Посоветовавшись с мужем и Сеченовым, она решила продолжать скрывать от них положение Владимира, пока окончательно не станет известно, на что он будет осужден.
Эти долгие вечера, иногда втроем, чаще вдвоем с Сеченовым, нисколько не бодрили, не улучшали тревожного настроения. Ее критический ум, склонный к анализу, давно уже сравнивал двух, самых близких для нее людей, и сравнение было не в пользу мужа. Ее смятенное существо тянулось к сильному характеру, к крепкому плечу, на которое можно было бы опереться. Боков при всей своей необыкновенной доброте не мог оказывать ей нравственной поддержки — он и сам находился в тревоге о своей собственной судьбе, любил пожаловаться и поволноваться вслух, и получалось так, что не он — она стала для него опорой. Сеченов же, неизменно ровный и рассудительный, если не считать того едва приметного волнения, которое Маша угадывала в его глазах, когда они обращались к ней, не только спокойно взвешивал обстановку, но и рисовал планы будущего, чем и как следует заняться, куда обратиться, чтобы сделать попытку облегчить участь Обручева. И эта его четкость в отношении к происходящему казалась Маше землей обетованной по сравнению с нервным напряжением Петра Ивановича.

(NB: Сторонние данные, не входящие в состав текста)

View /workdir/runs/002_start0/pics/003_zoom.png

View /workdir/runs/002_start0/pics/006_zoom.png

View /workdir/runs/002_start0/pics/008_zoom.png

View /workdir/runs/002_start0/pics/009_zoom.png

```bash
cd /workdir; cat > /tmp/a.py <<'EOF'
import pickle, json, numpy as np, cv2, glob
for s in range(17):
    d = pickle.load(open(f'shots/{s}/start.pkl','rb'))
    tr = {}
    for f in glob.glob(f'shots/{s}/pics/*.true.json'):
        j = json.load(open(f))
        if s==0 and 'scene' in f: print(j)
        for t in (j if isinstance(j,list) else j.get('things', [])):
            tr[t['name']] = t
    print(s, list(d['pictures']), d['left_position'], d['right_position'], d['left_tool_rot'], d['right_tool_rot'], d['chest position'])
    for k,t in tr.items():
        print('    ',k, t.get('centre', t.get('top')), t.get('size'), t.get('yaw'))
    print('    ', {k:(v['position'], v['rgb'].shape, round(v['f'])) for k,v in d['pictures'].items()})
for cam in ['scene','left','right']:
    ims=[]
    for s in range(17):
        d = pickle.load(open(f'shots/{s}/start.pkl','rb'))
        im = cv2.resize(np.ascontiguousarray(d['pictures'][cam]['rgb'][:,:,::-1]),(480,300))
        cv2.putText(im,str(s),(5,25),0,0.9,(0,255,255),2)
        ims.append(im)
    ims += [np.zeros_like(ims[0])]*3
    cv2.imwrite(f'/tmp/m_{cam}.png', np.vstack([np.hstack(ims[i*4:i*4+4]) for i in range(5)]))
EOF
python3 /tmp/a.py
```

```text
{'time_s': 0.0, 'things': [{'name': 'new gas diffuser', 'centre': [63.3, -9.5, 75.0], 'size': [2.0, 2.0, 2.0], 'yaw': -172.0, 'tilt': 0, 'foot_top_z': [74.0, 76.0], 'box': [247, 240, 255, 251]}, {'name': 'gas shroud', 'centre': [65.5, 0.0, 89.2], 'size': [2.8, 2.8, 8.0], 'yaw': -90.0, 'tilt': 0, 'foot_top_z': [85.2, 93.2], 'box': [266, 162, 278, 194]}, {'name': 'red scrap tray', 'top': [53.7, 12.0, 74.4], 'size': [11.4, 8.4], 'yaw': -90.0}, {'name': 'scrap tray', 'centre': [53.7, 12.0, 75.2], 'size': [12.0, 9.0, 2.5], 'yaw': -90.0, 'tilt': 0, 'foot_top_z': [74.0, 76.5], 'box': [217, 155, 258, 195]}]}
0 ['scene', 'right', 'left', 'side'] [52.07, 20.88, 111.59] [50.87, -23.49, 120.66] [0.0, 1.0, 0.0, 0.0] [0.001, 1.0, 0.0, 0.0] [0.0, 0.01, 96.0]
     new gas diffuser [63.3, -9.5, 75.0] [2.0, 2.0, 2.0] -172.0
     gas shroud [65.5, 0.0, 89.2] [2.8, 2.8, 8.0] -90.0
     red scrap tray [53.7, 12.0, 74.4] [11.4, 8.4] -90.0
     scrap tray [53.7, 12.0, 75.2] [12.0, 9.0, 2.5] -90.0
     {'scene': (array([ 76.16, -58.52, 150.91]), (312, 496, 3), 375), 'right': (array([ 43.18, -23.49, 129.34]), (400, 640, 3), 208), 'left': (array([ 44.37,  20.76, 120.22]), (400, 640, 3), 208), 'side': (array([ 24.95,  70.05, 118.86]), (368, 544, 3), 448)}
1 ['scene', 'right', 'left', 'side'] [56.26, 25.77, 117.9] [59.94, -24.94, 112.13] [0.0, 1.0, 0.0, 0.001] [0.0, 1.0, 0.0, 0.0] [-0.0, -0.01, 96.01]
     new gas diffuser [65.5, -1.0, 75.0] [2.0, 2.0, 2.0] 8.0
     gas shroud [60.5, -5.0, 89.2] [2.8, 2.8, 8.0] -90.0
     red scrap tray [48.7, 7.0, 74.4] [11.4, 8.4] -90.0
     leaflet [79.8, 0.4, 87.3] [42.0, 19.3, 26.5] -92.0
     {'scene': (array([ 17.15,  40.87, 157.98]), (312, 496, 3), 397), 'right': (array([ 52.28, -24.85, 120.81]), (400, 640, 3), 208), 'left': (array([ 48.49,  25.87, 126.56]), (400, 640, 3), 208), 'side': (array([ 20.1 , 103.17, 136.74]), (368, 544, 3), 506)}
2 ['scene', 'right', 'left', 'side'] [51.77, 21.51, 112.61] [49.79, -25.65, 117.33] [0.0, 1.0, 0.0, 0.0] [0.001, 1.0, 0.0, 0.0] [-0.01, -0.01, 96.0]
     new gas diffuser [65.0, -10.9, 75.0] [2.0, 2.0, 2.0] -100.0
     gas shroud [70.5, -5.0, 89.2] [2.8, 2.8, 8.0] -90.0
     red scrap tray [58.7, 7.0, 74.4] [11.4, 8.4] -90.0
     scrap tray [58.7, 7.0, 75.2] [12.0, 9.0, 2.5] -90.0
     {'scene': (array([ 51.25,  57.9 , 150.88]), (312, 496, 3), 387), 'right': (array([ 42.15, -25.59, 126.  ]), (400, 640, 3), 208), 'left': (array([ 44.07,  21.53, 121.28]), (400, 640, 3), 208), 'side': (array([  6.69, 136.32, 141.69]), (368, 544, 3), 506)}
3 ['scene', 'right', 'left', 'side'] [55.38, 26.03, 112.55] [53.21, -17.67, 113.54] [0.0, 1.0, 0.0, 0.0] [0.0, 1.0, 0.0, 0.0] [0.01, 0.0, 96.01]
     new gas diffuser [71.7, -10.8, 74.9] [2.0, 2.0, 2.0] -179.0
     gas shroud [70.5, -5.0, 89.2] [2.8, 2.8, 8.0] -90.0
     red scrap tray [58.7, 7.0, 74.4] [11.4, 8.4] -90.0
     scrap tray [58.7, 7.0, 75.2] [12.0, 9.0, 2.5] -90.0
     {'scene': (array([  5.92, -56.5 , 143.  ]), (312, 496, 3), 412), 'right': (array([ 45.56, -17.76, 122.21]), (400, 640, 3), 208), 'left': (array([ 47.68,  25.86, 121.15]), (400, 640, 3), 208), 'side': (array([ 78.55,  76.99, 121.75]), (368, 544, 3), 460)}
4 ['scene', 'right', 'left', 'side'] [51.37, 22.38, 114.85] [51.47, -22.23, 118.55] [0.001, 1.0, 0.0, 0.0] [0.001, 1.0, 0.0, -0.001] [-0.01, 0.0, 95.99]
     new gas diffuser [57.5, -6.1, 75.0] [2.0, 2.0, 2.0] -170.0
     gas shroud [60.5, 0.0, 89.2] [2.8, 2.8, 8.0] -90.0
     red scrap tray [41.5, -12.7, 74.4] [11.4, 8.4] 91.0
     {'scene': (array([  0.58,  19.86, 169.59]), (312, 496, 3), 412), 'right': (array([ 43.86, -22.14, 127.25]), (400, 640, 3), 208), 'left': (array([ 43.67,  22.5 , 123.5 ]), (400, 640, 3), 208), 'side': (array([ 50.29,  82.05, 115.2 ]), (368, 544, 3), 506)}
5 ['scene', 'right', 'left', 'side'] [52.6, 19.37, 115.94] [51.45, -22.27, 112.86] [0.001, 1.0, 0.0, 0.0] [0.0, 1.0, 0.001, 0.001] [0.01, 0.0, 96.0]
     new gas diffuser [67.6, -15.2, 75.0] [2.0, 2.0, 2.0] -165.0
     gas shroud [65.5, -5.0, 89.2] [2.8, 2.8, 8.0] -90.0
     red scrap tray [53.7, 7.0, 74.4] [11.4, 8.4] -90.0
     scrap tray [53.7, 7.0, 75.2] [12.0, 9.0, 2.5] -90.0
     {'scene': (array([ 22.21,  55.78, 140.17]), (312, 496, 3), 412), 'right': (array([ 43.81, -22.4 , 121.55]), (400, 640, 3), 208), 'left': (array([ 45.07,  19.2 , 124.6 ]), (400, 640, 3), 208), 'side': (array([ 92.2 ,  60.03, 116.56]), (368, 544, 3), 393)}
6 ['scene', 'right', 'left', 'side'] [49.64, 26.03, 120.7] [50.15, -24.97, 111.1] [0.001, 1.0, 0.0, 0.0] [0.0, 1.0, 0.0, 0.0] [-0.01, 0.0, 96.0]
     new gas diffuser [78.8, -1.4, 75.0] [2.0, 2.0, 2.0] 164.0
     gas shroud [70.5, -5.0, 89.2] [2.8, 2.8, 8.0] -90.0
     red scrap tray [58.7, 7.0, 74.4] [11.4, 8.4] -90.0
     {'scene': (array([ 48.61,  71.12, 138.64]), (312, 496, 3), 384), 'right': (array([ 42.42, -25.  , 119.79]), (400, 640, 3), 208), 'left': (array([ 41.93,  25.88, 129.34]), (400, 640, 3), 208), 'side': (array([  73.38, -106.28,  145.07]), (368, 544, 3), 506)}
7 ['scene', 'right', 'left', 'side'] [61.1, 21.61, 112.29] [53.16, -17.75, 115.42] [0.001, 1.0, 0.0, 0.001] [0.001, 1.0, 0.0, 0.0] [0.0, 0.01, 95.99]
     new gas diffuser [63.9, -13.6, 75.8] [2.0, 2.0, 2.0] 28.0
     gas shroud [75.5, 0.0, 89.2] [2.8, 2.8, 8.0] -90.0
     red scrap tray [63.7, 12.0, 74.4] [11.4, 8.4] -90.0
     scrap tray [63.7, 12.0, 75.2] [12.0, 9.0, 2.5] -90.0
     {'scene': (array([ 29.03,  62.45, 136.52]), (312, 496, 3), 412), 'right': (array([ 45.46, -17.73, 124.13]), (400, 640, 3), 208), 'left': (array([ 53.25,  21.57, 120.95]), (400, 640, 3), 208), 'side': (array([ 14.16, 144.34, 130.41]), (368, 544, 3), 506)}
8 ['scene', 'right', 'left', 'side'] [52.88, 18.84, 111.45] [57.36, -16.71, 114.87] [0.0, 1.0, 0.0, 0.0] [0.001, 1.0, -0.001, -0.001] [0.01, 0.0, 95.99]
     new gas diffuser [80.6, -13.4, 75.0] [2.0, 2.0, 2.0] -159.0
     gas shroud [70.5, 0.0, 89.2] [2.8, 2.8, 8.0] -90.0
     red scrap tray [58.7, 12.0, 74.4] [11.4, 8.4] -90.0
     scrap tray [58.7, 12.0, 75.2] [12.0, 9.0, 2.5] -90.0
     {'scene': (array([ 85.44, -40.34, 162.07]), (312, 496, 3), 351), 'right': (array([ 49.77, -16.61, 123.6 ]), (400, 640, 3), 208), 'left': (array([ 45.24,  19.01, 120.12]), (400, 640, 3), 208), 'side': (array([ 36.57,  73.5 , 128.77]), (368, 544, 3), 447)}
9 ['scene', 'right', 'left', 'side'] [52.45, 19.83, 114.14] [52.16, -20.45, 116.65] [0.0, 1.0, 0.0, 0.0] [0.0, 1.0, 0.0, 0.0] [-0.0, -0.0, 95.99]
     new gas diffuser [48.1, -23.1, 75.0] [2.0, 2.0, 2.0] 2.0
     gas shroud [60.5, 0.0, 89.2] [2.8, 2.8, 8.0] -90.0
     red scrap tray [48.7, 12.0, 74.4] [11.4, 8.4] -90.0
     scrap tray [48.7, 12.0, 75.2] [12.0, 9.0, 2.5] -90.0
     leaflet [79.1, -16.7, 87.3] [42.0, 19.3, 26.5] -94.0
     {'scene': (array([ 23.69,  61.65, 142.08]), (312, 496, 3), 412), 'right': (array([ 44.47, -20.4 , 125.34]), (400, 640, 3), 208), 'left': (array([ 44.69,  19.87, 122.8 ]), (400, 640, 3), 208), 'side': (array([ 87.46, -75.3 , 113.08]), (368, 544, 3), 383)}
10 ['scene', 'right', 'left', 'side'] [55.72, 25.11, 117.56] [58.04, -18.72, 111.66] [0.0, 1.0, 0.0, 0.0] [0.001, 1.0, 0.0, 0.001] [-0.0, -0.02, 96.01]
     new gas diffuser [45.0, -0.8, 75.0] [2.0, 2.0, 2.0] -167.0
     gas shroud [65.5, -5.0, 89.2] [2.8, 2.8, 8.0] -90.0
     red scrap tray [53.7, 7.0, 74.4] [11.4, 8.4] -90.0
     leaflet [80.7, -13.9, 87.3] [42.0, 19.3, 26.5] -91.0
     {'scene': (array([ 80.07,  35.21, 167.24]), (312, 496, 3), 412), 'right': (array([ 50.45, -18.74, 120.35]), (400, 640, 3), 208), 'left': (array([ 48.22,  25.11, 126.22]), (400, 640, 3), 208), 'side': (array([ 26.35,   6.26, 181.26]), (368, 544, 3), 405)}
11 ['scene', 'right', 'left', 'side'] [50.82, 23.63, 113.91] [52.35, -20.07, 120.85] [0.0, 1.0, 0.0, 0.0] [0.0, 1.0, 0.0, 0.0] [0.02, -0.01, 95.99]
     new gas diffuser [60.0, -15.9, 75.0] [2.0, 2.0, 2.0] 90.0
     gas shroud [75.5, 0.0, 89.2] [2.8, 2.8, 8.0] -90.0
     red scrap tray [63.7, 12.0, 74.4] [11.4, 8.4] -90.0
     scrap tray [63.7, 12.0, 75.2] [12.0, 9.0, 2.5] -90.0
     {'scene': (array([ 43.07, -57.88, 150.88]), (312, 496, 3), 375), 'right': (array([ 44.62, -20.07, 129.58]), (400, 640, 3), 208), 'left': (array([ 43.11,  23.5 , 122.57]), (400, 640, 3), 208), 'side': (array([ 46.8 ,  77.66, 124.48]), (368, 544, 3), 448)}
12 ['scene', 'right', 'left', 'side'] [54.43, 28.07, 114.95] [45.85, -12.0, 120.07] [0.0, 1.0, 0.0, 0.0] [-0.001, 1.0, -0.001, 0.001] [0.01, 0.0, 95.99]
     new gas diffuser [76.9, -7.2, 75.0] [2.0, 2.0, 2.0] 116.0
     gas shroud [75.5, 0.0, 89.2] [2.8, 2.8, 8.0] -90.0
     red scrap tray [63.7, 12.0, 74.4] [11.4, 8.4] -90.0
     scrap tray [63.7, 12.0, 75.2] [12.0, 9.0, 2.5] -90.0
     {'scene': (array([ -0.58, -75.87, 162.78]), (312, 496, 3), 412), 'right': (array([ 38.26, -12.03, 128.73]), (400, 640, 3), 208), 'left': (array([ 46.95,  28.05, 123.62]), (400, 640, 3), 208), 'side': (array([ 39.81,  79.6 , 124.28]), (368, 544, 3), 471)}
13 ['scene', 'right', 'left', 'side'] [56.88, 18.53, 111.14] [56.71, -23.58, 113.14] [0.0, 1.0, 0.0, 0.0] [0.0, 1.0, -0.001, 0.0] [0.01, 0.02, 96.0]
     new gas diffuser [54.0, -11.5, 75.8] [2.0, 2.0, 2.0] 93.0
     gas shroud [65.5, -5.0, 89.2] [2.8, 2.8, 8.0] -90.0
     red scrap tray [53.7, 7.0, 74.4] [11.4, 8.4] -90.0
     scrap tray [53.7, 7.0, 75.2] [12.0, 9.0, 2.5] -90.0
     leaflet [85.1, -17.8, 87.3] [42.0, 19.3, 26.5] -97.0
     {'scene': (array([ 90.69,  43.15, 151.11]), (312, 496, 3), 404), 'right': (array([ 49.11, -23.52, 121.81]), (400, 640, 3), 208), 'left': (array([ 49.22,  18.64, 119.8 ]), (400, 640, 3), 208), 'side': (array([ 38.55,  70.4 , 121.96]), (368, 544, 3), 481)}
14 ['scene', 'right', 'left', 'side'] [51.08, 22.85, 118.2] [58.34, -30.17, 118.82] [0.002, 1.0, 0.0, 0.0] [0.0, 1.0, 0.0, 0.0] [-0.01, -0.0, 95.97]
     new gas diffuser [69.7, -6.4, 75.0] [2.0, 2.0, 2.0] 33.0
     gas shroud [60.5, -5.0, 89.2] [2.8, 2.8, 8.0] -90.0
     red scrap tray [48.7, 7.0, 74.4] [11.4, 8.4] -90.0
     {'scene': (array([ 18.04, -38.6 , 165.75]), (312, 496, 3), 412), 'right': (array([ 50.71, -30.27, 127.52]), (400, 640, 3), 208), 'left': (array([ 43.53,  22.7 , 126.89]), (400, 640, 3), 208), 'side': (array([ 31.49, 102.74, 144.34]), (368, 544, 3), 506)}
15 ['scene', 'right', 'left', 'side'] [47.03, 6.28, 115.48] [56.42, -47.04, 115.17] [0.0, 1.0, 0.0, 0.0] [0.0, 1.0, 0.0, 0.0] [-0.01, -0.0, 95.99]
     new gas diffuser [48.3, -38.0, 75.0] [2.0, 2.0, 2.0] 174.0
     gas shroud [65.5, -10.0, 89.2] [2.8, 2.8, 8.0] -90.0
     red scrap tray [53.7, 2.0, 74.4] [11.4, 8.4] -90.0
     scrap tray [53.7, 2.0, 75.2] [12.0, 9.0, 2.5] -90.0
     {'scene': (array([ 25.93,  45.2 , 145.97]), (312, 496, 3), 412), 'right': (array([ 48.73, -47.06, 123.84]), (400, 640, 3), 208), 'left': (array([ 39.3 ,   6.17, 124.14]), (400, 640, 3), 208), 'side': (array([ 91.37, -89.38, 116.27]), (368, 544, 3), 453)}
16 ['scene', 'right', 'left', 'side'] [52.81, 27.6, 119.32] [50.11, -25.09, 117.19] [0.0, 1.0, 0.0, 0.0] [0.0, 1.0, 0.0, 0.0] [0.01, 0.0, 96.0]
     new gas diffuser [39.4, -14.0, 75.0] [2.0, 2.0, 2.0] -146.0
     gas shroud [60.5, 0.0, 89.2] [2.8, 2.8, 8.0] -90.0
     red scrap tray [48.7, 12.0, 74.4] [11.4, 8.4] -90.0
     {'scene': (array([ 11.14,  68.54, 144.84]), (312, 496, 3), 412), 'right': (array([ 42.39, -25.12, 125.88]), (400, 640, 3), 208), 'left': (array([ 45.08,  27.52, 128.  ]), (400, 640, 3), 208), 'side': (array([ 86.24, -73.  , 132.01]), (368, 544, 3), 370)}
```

Не могла она и не знать о чувствах Сеченова к ней, хотя и тут он был так же сдержан и ровен, как и во всем другом. И с некоторых пор она стала с ужасом замечать, что малейшее его опоздание вызывает в ней страшную тревогу, что всякий нюанс в его настроении тотчас же передается ей, что, если в один прекрасный вечер он перестанет смотреть «а нее своими огромными черными глазами так, как смотрит теперь, она почувствует себя самым несчастным человеком в мире.
И однажды она задала себе прямой вопрос: «Ну, а если бы это над головой Ивана Михайловича висела та угроза, которая повисла над головой мужа, так ли я была бы спокойна, как теперь?» Она содрогнулась мысленно — не только потому, что представила себе такую возможность, но и потому, что ее содрогание само за себя говорило: Сеченов стал ей много дороже, чем просто друг, ближе, чем муж.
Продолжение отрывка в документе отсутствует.